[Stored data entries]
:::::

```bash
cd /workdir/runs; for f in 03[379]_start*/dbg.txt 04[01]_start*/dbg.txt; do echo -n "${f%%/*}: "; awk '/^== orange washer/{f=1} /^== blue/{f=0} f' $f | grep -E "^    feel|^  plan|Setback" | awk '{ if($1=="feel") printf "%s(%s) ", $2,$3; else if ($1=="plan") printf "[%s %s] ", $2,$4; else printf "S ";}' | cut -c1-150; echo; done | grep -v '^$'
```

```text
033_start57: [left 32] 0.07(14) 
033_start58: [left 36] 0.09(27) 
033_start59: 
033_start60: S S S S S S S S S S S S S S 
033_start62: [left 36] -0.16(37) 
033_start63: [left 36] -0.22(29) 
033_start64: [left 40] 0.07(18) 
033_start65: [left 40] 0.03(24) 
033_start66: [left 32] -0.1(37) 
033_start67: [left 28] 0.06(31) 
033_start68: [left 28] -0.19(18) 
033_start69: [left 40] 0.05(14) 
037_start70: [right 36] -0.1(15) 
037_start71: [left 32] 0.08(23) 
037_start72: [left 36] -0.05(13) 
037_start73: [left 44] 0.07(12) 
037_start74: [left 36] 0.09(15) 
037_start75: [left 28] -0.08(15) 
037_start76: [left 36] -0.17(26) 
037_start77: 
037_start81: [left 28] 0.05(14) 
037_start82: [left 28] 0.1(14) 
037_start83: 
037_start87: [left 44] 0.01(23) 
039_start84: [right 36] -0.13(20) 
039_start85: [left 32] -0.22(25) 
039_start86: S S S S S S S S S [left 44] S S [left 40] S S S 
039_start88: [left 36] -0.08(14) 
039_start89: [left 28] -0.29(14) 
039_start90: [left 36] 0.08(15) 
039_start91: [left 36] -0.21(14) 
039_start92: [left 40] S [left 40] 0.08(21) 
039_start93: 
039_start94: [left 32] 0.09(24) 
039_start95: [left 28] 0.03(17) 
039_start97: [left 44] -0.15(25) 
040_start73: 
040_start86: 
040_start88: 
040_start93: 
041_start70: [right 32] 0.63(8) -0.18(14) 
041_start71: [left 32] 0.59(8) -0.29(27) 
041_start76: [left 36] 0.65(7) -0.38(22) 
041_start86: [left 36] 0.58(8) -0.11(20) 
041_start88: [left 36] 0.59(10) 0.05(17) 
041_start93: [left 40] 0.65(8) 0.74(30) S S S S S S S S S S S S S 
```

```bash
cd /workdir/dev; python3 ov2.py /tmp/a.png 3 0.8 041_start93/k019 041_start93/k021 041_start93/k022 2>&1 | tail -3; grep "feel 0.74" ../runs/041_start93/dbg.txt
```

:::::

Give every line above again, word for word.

```bash
cd /workdir/runs; for f in 03[379]_start*/dbg.txt 04[01]_start*/dbg.txt; do echo -n "${f%%/*}: "; awk '/^== orange washer/{f=1} /^== blue/{f=0} f' $f | grep -E "^    feel|^  plan|Setback" | awk '{ if($1=="feel") printf "%s(%s) ", $2,$3; else if ($1=="plan") printf "[%s %s] ", $2,$4; else printf "S ";}' | cut -c1-150; echo; done | grep -v '^$'
```

```text
033_start57: [left 32] 0.07(14) 
033_start58: [left 36] 0.09(27) 
033_start59: 
033_start60: S S S S S S S S S S S S S S 
033_start62: [left 36] -0.16(37) 
033_start63: [left 36] -0.22(29) 
033_start64: [left 40] 0.07(18) 
033_start65: [left 40] 0.03(24) 
033_start66: [left 32] -0.1(37) 
033_start67: [left 28] 0.06(31) 
033_start68: [left 28] -0.19(18) 
033_start69: [left 40] 0.05(14) 
037_start70: [right 36] -0.1(15) 
037_start71: [left 32] 0.08(23) 
037_start72: [left 36] -0.05(13) 
037_start73: [left 44] 0.07(12) 
037_start74: [left 36] 0.09(15) 
037_start75: [left 28] -0.08(15) 
037_start76: [left 36] -0.17(26) 
037_start77: 
037_start81: [left 28] 0.05(14) 
037_start82: [left 28] 0.1(14) 
037_start83: 
037_start87: [left 44] 0.01(23) 
039_start84: [right 36] -0.13(20) 
039_start85: [left 32] -0.22(25) 
039_start86: S S S S S S S S S [left 44] S S [left 40] S S S 
039_start88: [left 36] -0.08(14) 
039_start89: [left 28] -0.29(14) 
039_start90: [left 36] 0.08(15) 
039_start91: [left 36] -0.21(14) 
039_start92: [left 40] S [left 40] 0.08(21) 
039_start93: 
039_start94: [left 32] 0.09(24) 
039_start95: [left 28] 0.03(17) 
039_start97: [left 44] -0.15(25) 
040_start73: 
040_start86: 
040_start88: 
040_start93: 
041_start70: [right 32] 0.63(8) -0.18(14) 
041_start71: [left 32] 0.59(8) -0.29(27) 
041_start76: [left 36] 0.65(7) -0.38(22) 
041_start86: [left 36] 0.58(8) -0.11(20) 
041_start88: [left 36] 0.59(10) 0.05(17) 
041_start93: [left 40] 0.65(8) 0.74(30) S S S S S S S S S S S S S 
```

```bash
cd /workdir/dev; python3 ov2.py /tmp/a.png 3 0.8 041_start93/k019 041_start93/k021 041_start93/k022 2>&1 | tail -3; grep "feel 0.74" ../runs/041_start93/dbg.txt
```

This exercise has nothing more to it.